Он видел, что старому Чепину хочется прочесть ему маленькое нравоучение, и готов был его выслушать. Скоро он останется один, и ему не с кем будет даже перемолвиться словом; если можно установить с этим человеком более или менее дружеское общение, тем лучше. В бурю хороша любая гавань, а утопающий хватается и за соломинку.
— Да, конечно, все мы в жизни совершаем ошибки, — с чувством собственного превосходства продолжал мистер Чепин, наивно убежденный в своих способностях наставника и проповедника. — Мы не всегда знаем, что выйдет из наших хитроумных планов, верно я говорю? Вот вы теперь попали сюда, и вам, надо полагать, обидно, что многое обернулось не так, как вы рассчитывали. Но если бы все началось сначала, я думаю, вы не стали бы повторять то, что сделали, как вы скажете?
— Нет, мистер Чепин, в точности, пожалуй, не стал бы повторять, — довольно искренне ответил Каупервуд, — хотя должен сказать, что я считаю себя правым во всех своих поступках. Я нахожу, что, с точки зрения юридической, со мной поступили незаконно.
— Н-да, так оно всегда бывает, — задумчиво почесывая свою седую голову и благодушно улыбаясь, продолжал Чепин. — Я часто говорю молодым парням, которые попадают сюда, что мы знаем гораздо меньше, чем нам кажется. Мы забываем, что на свете есть люди не глупее нас и всегда найдется кому за нами проследить. И суд, и сыщики, и тюремщики все время начеку; оглянуться не успеешь, и тебя уже схватили. Этого не миновать тому, кто дурно себя ведет.
— Да, вы правы, мистер Чепин, — согласился Каупервуд.
— Ну, а теперь, — заметил старик после того, как он важно изрек еще несколько нравоучительных, но, в общем, вполне благожелательных сентенций, — вот ваша койка и стул, а там вот умывальник и отхожее место. Смотрите, держите все в чистоте и порядке! (Можно было подумать, что он вверяет Каупервуду невесть какое ценное имущество.) Вы должны сами по утрам застилать свою постель, подметать пол, промывать парашу и содержать камеру в опрятном виде. Никто другой за вас этого делать не станет. Приступайте к делу с самого утра, как только встанете, а потом, около половины седьмого, вам принесут завтрак. Подъем у нас в половине шестого.
— Слушаю, мистер Чепин, — учтиво отвечал Каупервуд. — Можете быть уверены, что я стану выполнять ваши указания в точности.
— Вот, собственно, и все, — произнес Чепин. — Раз в неделю вы должны мыться с ног до головы, для этого я вам выдам чистое полотенце. Каждую пятницу полагается мыть пол в камере. — Каупервуда при этих словах слегка передернуло. — Если захотите, можно получить горячую воду. Я прикажу кому следует. Что касается родных и друзей… — Он встал с койки и встряхнулся, как огромный лохматый пес. — Вы женаты, не так ли?
— Да, — подтвердил Каупервуд.
— Ну, вот, по правилам, ваша жена и друзья могут посещать вас раз в три месяца, а ваш адвокат… У вас ведь есть адвокат?

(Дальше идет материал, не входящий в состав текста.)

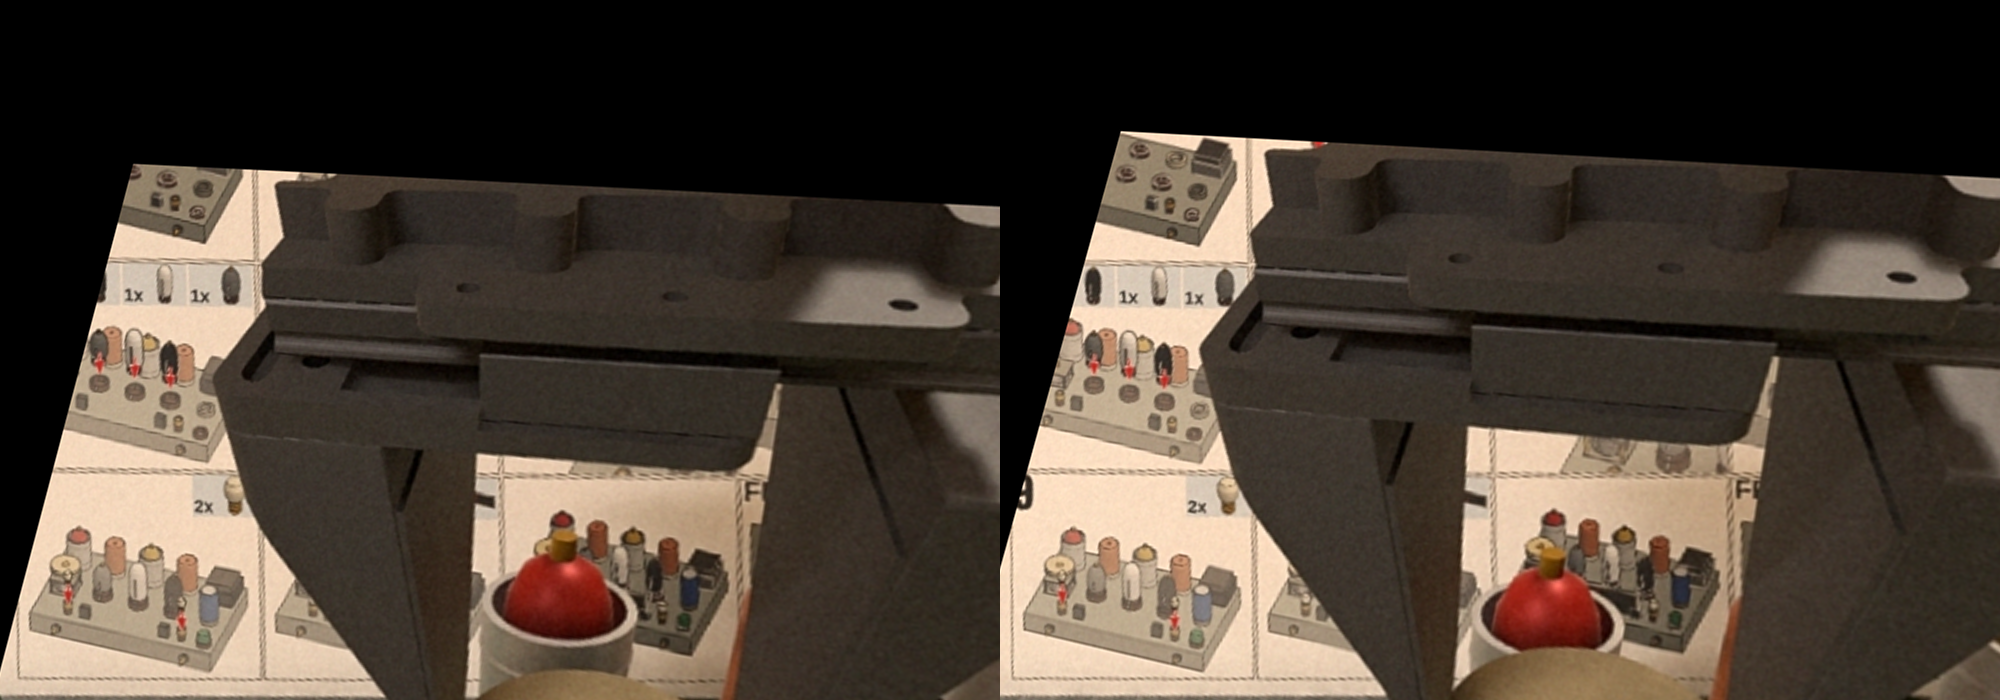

— Да, сэр, — отвечал Каупервуд, которого начал забавлять этот разговор.
— Ну, вот, ваш адвокат, если ему угодно, может приходить каждую неделю или хоть каждый день. Насчет адвокатов никакого запрета нет. Писать письма разрешается только раз в три месяца, а если захотите чего-нибудь из тюремной лавки — табаку, скажем, или чего другого, — то напишите на бумажке, и раз у начальника тюрьмы есть ваши деньги, я вам все доставлю.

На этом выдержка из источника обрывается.